The research paints a portrait of sadness, loneliness, and pain, and suggests their estrangement from working life has had dire consequences for their sense of wellbeing.

For those out of the workforce, about 30% of their time is spent in solitude, compared to 18% among employed prime age men. They are also "less happy, more sad, and more stressed than unemployed men, and the result is they "may have lowered their views of the best possible life they could expect."

But much of this is concentrated among older men. For the young men who are not in the labor force, Krueger cites data showing they "seem remarkably content with their lives," and that there is only "small and typically statistically insignificant differences" in how they feel throughout the day compared to those who are working.

This decline in young men working or looking for work has had a significant effect on the overall picture for American men; Krueger writes that it "accounts for almost one quarter of the decline in the overall participation rate, or about triple their current share of the population".

Part of that difference could be due to what young, non-working men are doing with their time. From 1994 to 2014, Krueger says, the labor force participation rate of men between 21 and 30 fell from 89.9% to 82.3%, while the portion of those men who were idle — neither in school, working, or even looking for work — jumped up 3.5 percentage points.

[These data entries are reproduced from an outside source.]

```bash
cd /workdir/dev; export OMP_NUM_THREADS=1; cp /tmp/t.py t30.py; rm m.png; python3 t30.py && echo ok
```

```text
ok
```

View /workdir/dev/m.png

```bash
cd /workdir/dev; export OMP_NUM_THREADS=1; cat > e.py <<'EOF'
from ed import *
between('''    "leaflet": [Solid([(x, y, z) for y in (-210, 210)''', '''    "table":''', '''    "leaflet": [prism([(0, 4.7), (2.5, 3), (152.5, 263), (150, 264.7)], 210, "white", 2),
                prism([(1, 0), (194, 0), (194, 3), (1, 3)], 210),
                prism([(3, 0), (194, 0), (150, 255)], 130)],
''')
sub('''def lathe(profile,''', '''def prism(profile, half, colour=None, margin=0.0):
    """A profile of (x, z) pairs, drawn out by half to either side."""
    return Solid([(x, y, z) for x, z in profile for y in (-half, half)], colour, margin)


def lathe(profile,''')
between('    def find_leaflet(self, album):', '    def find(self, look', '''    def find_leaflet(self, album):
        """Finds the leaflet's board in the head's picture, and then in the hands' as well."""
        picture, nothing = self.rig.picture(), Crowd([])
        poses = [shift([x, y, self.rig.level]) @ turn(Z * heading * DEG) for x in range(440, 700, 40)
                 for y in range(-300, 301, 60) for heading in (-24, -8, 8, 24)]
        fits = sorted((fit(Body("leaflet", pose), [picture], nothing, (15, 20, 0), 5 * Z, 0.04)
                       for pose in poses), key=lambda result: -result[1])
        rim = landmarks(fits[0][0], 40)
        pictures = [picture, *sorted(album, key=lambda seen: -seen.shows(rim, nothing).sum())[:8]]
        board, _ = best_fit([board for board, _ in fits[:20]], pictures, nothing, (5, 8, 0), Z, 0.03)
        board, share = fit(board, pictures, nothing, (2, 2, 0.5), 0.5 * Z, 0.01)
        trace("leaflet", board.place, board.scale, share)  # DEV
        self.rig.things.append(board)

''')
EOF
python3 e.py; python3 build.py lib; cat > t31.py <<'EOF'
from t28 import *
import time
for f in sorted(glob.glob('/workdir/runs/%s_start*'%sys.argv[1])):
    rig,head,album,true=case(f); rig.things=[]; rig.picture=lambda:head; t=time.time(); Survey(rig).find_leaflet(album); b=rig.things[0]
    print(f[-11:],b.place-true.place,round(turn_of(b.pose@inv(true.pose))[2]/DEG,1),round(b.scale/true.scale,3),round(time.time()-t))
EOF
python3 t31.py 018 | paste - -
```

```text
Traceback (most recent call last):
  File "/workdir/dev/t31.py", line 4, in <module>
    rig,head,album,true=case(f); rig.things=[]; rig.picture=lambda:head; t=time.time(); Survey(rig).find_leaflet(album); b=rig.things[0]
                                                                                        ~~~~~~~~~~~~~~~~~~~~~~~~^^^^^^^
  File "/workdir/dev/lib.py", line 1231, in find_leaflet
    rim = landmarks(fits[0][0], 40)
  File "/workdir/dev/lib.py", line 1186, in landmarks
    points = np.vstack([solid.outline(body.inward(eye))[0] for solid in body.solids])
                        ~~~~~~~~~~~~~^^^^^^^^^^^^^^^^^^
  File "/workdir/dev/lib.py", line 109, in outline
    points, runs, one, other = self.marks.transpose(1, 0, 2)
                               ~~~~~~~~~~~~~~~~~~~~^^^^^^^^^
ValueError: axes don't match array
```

The amount of time these men spent playing video games each per week rose from 3.6 hours to 6.7 hours. "Video gaming is clearly drawing more attention from this group over time," Krueger writes.

Time spent watching TV by these men has dropped by two hours, and that might be a good thing: Krueger says when young men play video games they experience "greater happiness, less sadness, and less fatigue than episodes of TV watching" — although they do have more stress.

Video games might make players happier than TV watching because they're more of a social activity — about half the time people reported playing games, they were physically with someone, and 70% of the time, they were "interacting" with another person. Making video games more social and interactive, Krueger writes, "may have improved the enjoyment young men derive from leisure in a consequential way."